En clair, donc, je ne peux pas juger de l'adaptation, n'ayant pas lu la BD originale d'Alan Moore — qui a exigé que son nom soit retiré du générique. (De sorte que celui-ci mentionne le nom du dessinateur de la BD mais sans dire qui l'écrivait. L'effet est curieux.) L'histoire conserve d'ailleurs les traces d'un enracinement dans le terreau des comics. Le personnage de V, qui porte un masque de Guy Fawkes, a quelques traits des superhéros classiques, dont un repaire inexpugnable et des pouvoirs physiques exceptionnels, qui sont le résultat d'expériences dont il a été la victime.

L'intrigue laisse aussi voir un découpage épisodique qui reflète sans doute la composition de (10)chapitres distincts pour la BD originale.
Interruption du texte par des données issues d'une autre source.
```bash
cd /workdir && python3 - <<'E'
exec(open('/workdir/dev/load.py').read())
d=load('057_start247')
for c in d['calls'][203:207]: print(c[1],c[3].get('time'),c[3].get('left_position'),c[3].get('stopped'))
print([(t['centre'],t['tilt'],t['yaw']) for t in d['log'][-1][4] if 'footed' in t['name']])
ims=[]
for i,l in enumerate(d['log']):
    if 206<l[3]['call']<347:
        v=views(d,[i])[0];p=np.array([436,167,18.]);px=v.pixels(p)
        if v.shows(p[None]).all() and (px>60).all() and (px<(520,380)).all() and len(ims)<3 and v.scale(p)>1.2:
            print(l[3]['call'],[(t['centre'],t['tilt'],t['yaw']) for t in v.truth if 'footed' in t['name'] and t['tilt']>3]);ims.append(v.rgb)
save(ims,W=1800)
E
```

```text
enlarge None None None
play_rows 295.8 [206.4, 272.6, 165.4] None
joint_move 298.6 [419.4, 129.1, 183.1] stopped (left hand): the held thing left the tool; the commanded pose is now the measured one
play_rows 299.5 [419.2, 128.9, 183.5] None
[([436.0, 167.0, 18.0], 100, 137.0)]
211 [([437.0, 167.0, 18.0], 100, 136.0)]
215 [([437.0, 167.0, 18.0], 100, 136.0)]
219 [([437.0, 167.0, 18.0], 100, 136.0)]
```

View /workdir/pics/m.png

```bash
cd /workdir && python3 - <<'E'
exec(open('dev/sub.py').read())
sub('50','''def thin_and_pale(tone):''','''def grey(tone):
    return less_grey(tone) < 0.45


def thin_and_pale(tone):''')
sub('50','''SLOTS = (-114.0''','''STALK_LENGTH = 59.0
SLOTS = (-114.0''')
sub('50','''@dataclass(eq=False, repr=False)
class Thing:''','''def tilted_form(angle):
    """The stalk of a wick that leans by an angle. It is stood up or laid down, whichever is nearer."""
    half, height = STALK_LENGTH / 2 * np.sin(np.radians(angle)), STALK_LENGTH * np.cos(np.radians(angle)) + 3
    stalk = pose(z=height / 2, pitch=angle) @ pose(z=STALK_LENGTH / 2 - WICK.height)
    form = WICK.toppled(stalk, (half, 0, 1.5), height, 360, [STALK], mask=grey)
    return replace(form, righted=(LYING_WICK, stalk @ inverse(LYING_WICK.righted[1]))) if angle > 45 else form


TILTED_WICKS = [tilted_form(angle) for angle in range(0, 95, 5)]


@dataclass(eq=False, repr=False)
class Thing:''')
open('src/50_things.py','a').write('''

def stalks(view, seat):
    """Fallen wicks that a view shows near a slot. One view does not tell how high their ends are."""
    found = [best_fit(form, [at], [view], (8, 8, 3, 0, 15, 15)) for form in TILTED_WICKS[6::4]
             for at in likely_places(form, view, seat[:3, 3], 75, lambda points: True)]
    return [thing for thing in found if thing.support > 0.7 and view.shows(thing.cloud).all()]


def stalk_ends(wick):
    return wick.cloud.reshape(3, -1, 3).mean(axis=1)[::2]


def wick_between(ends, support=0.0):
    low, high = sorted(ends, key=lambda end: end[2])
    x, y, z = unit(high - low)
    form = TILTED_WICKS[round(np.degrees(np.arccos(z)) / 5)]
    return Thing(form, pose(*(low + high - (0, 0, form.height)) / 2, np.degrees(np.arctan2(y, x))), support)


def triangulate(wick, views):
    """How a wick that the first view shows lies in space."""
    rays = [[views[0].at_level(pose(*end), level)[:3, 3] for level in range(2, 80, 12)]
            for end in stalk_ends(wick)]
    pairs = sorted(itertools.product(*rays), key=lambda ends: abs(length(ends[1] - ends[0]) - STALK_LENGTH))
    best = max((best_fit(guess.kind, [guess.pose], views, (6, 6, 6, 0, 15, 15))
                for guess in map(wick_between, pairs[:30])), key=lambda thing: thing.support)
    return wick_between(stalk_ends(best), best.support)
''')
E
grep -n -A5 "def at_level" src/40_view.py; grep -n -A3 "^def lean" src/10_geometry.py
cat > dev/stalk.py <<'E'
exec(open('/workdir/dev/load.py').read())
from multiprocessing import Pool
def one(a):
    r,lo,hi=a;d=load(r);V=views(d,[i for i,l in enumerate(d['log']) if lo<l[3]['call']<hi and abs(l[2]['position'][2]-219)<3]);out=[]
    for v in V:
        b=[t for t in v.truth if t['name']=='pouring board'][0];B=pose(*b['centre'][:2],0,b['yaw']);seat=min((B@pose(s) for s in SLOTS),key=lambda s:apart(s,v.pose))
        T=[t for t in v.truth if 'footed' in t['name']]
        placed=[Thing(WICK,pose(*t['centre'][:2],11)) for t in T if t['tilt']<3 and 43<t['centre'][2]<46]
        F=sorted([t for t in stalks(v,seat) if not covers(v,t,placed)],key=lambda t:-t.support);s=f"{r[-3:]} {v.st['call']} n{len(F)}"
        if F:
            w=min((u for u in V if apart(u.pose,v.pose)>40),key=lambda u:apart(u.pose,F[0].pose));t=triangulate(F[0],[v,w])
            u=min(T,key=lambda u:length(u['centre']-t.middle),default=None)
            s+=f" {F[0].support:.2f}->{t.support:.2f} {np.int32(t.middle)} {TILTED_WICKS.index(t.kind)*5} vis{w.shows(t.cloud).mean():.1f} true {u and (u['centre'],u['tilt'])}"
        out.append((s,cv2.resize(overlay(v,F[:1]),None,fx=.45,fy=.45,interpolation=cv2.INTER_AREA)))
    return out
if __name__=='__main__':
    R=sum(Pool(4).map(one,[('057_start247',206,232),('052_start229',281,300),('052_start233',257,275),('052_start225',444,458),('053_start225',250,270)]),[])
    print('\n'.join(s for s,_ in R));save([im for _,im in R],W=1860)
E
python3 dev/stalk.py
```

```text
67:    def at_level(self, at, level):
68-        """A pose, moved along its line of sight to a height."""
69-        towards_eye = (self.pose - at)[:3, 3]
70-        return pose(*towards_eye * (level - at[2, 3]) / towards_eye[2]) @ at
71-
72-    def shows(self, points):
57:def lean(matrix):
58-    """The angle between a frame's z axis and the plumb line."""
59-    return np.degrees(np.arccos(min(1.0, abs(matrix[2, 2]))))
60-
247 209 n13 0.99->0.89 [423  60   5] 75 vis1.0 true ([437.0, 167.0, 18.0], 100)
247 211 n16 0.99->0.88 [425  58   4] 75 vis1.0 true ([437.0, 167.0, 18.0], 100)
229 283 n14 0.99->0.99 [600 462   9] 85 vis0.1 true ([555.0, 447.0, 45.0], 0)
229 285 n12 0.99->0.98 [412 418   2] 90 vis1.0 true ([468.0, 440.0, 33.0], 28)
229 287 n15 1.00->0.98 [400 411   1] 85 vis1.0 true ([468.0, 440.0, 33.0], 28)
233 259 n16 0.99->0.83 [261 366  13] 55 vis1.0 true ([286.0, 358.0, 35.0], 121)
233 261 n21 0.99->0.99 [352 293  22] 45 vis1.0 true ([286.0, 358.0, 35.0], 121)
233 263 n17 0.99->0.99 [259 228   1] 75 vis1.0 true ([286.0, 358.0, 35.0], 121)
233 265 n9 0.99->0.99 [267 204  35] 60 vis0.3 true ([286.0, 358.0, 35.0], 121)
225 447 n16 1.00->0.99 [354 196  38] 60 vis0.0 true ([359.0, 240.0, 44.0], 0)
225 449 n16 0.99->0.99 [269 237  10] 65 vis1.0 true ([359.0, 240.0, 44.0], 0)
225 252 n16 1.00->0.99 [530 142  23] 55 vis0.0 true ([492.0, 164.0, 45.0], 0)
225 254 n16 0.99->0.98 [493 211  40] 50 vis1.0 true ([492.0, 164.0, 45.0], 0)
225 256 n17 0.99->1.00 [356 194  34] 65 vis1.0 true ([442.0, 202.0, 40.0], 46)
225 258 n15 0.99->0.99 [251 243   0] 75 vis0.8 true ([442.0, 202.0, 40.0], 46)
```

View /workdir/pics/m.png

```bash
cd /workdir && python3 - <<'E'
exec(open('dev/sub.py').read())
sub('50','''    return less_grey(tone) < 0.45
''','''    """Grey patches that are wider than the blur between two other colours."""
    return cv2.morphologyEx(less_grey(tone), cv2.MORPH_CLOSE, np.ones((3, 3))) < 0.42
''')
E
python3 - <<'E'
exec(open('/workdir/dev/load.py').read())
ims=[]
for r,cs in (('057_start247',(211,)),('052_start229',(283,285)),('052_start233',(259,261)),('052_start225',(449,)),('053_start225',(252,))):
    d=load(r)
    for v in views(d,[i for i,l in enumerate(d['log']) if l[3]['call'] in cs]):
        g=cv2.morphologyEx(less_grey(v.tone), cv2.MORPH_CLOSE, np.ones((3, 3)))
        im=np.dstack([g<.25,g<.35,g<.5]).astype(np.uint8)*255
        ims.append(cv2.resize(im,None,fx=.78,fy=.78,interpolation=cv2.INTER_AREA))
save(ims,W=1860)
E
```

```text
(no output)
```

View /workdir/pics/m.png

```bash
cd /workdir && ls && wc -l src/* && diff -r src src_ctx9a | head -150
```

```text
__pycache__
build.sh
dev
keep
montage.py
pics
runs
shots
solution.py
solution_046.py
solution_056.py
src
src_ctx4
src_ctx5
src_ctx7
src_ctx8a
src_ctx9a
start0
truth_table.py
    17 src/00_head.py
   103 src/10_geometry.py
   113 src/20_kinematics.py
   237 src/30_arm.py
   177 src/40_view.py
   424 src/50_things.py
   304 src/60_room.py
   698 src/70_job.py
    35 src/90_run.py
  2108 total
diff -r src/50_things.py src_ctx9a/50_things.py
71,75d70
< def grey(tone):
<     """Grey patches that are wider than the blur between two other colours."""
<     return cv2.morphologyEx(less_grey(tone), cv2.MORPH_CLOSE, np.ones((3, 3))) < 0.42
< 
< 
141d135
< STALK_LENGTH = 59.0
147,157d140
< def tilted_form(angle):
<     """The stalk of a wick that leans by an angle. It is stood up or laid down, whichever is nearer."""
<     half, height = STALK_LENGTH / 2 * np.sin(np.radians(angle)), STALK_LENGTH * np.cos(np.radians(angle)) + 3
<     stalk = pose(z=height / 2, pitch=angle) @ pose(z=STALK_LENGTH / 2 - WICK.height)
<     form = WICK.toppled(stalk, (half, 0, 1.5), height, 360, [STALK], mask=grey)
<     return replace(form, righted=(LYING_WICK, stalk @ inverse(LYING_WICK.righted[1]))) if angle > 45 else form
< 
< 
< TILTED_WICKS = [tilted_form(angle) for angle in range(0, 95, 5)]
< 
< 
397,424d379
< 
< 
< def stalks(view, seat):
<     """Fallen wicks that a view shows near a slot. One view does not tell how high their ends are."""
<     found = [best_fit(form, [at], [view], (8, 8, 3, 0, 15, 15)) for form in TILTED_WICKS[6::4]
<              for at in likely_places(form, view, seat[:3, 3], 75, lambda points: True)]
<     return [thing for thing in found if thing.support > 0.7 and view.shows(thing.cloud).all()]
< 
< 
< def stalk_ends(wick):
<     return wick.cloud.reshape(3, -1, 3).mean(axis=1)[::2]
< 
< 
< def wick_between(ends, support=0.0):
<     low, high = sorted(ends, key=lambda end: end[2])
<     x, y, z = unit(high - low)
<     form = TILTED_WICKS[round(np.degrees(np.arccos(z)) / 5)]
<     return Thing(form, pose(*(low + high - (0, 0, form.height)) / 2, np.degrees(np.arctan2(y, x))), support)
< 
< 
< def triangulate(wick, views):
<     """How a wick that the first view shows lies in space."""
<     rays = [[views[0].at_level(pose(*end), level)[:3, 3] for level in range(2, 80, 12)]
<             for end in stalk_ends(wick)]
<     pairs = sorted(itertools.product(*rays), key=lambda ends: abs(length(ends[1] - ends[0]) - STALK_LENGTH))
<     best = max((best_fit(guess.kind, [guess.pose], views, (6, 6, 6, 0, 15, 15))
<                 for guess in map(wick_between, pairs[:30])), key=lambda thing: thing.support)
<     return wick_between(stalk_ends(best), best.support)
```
L'époque de la composition (le début des années 80) explique aussi sans doute la timidité de l'extrapolation; dans la version originale, la dystopie britannique de Moore s'inspirait beaucoup du Big Brother d'Orwell et de l'expérience encore récente du fascisme en Europe. La version des Wachowski repousse l'époque du film vers les 2030 ou 2040, mais la technologie mise en scène reste proche de celle qui existe aujourd'hui. Il pourrait d'ailleurs s'agir d'une uchronie — on s'attend par exemple à ce que le personnage d'Evey, la jeune femme recueillie par V, soit repérée par les logiciels de reconnaissance des visage qui ont sûrement été perfectionnés et branchés sur les caméras de surveillance déjà omniprésentes à Londres aujourd'hui; or, ce n'est pas le cas, ce qui incite à croire qu'on se trouve vraiment dans un autre univers.

Au cœur de l'histoire, il y a l'affrontement de deux formes de violence. Celle de V est apparemment édulcorée dans le film, relativement à la BD, mais V reste suffisamment sanguinaire et vindicatif pour poser la question des moyens. La fin justifie-t-elle tous les moyens, même les plus meurtriers? La fin du film des Wachowski inclut des extraits de discours de Malcolm X, qui croyait à la violence justifiée par la violence de l'oppression. Mais la violence de la résistance justifie aussi la violence de l'oppresseur, enfermant tout le monde dans la logique de l'escalade.

Si l'anthologie de Lalumière ouvrait sur des horizons effectivement variés, le film des Wachowski tend à nous enfermer dans une alternative fermée, et fort peu utile.